Tipps und Urteile 2019

Aus der Ablehnung des Antrags eines schwerbehinderten Menschen, ihn nach einem Wiedereingliederungsplan seines behandelnden Arztes stufenweise in das Erwerbsleben wieder einzugliedern, kann sich ein Schadenersatzanspruch des betroffenen Arbeitnehmers ergeben. (Bundesarbeitsgericht, Urteil vom 16.05.2019, 8 AZR 530/17)
Der betroffene schwerbehinderte Mensch ist als Angestellter bei der beklagten Stadt beschäftigt. Er legte einen ersten Wiedereingliederungsplan seines behandelnden Arztes vor, der eine stufenweise Eingliederung für den Zeitraum vom 16.11.2015 bis zum 15.01.2016 vorsah. Die beklagte Stadt lehnte die Wiedereingliederung jedoch ab. Sie berief sich darauf, dass die Betriebsärztin bestimmte Einschränkungen in der Tätigkeit, die der Angestellte ausführen sollte, befürwortet hatte. Der Kläger legte daraufhin einen weiteren Wiedereingliederungsplan vor, der eine Wiedereingliederung in der Zeit vom 04.01.2016 bis zum 04.04.2016 vorsah. Es war ein Bericht der behandelnden Psychologin beigefügt, aus dem sich ergab, dass Einschränkungen in der Tätigkeit nicht mehr notwendig waren. Diese Wiedereingliederung wurde durchgeführt. Der Kläger wurde am 07.03.2016 wieder voll arbeitsfähig.
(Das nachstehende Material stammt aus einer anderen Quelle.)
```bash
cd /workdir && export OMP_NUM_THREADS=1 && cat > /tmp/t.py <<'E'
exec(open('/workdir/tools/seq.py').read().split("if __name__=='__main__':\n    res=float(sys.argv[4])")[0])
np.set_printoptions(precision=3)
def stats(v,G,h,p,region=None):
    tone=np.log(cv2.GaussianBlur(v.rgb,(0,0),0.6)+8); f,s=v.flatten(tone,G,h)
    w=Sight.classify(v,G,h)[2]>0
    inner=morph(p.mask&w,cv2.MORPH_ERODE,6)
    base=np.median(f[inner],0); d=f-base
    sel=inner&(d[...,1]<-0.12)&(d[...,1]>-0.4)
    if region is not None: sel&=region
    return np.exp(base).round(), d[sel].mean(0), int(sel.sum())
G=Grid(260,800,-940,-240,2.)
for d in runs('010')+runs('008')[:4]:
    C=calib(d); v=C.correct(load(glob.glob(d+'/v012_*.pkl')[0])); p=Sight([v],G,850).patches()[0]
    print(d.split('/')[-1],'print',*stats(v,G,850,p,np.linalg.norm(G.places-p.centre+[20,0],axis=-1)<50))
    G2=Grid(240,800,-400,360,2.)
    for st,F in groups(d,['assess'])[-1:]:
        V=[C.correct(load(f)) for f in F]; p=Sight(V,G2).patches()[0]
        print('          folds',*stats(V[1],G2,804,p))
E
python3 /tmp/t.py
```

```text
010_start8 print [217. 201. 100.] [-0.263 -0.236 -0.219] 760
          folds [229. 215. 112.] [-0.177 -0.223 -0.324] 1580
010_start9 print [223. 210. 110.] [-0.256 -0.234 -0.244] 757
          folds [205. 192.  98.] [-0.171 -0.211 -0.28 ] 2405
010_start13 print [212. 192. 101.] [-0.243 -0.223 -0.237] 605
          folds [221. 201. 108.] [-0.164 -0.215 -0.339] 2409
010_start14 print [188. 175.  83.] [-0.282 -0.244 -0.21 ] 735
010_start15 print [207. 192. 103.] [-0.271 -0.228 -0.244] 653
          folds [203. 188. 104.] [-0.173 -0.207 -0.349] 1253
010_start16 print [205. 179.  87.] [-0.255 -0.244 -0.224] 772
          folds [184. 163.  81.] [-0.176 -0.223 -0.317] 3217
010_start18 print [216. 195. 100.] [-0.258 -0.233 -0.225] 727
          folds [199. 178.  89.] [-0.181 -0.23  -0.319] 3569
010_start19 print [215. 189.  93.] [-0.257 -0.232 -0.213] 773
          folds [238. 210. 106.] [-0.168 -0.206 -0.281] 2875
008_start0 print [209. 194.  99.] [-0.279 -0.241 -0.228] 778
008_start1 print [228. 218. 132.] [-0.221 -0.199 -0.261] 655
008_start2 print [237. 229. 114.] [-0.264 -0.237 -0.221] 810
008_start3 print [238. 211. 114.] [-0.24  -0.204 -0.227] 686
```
Der Kläger hatte mit der Klage gegen die Stadt die Zahlung der Vergütung geltendgemacht, die ihm in der Zeit vom 18.01.2016 bis zum 06.03.2016 dadurch entgangen war, dass die Stadt die Wiedereingliederung nach dem 1. Wiedereingliederungsplan abgelehnt hatte. Das Datum „18.01.2016“ ergibt sich daraus, dass sein behandelnder Arzt in dem 1. Wiedereingliederungsplan den 18.01.2016 als den absehbaren Zeitpunkt der vollen Wiederherstellung der Arbeitsfähigkeit des Arbeitnehmers angegeben hatte.

Der Kläger hatte in der 1. Instanz vor dem Arbeitsgericht verloren und in der 2. Instanz vor dem Landesarbeitsgericht gewonnen. Das Bundesarbeitsgericht hat seine Klage abgewiesen. Das Bundesarbeitsgericht ist in seiner Entscheidung davon ausgegangen, dass die Befürchtung der Stadt durch die Beurteilung der Betriebsärztin begründet war. Dies stellte nach dem Urteil des Bundesarbeitsgerichts einen besonderen Umstand dar, der die Stadt berechtigte, an der ersten stufenweisen Wiedereingliederung nicht mitzuwirken.

Beurteilung: Aufgrund der Besonderheit des Falls hat der Kläger hier den Prozess verloren. Aus der Pressemitteilung des Bundesarbeitsgerichts (Pressemitteilung Nummer 22/19) lässt sich aber entnehmen, dass grundsätzlich eine Verpflichtung des Arbeitgebers besteht, an einer stufenweisen Wiedereingliederung von schwerbehinderten Menschen mitzuwirken. Diese ergibt sich, so das BAG, aus § 81 Abs. 4 Satz 1 Nummer 1 SGB IX (ab dem 01.01.2018 hat sich die „Hausnummer“ des Paragrafen geändert, jetzt ist es § 164 Abs. 4 Satz 1 Nummer 1 SGB IX). Wird das nicht beachtet, kann sich daraus auch ein Schadenersatzanspruch ergeben.